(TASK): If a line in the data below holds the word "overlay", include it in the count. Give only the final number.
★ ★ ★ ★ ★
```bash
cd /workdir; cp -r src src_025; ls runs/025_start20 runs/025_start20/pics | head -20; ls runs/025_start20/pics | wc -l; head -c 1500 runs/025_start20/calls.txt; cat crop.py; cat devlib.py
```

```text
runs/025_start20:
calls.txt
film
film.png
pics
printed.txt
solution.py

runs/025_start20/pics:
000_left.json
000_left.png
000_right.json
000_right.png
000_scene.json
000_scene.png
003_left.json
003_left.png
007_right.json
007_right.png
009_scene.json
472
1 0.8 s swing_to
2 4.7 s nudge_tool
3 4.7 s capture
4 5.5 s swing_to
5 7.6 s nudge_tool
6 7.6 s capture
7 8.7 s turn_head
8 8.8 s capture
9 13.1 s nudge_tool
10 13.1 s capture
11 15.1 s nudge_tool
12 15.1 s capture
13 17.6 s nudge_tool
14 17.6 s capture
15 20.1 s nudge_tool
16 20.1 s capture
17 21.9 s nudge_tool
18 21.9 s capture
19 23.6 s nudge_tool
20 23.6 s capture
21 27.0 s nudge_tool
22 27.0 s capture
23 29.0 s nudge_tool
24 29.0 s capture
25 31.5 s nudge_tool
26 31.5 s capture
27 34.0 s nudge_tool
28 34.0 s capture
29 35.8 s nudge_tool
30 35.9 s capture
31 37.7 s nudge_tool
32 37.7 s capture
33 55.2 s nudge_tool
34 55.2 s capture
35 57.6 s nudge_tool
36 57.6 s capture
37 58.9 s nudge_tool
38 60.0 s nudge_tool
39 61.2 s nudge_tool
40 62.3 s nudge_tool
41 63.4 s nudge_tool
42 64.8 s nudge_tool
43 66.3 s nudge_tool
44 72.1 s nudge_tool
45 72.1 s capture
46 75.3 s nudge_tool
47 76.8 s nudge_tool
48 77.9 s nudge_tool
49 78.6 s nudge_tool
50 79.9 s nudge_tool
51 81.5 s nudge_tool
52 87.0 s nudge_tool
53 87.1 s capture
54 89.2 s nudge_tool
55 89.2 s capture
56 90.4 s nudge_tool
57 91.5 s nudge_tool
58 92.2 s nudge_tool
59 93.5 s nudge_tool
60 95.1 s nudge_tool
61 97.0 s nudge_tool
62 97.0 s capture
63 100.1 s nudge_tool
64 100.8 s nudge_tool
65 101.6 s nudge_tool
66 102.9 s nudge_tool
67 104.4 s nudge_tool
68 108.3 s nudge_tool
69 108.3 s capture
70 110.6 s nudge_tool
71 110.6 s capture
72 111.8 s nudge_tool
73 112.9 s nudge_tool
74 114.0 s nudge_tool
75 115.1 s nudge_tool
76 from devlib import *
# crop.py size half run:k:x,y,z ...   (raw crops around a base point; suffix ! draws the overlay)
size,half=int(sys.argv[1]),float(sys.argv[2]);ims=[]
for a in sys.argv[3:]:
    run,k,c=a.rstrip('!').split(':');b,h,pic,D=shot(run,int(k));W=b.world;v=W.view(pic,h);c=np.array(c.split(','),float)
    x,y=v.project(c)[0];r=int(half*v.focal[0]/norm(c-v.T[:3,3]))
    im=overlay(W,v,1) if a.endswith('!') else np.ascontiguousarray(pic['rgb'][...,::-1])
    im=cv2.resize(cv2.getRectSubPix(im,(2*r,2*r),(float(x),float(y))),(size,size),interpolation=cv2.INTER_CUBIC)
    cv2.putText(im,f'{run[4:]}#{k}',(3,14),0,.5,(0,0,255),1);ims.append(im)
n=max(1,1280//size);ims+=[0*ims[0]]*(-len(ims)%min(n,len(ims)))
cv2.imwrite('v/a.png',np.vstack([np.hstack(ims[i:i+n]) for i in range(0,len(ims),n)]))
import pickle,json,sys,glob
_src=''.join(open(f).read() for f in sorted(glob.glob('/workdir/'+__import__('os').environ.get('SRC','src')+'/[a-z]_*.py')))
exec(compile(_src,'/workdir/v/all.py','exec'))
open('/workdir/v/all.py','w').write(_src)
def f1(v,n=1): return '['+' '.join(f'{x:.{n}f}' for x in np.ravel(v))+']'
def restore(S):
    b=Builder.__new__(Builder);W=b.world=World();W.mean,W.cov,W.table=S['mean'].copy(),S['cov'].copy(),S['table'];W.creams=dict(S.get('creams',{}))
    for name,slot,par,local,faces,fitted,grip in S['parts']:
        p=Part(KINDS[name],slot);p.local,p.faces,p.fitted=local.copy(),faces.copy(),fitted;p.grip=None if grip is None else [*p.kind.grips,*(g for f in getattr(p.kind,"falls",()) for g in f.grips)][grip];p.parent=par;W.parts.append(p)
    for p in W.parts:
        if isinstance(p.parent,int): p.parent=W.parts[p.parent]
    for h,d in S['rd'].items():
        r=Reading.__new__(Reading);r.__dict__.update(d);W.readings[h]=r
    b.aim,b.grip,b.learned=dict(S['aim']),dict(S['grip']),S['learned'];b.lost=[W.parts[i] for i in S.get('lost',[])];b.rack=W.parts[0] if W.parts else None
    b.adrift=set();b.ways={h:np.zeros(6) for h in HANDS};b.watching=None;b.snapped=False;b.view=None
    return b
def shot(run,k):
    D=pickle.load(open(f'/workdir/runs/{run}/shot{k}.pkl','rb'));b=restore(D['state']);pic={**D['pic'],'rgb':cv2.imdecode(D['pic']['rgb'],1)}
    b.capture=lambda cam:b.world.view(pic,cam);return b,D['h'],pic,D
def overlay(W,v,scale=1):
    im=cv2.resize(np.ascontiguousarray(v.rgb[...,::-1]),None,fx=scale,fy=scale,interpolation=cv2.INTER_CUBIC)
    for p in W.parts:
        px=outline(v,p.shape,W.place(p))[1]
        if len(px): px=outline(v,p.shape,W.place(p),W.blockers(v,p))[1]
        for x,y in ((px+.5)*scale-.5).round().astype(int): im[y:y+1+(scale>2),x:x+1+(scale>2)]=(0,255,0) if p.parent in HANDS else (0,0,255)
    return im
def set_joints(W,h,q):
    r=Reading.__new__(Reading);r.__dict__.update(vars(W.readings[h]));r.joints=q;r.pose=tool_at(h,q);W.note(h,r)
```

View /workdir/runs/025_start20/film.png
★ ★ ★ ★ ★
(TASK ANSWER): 3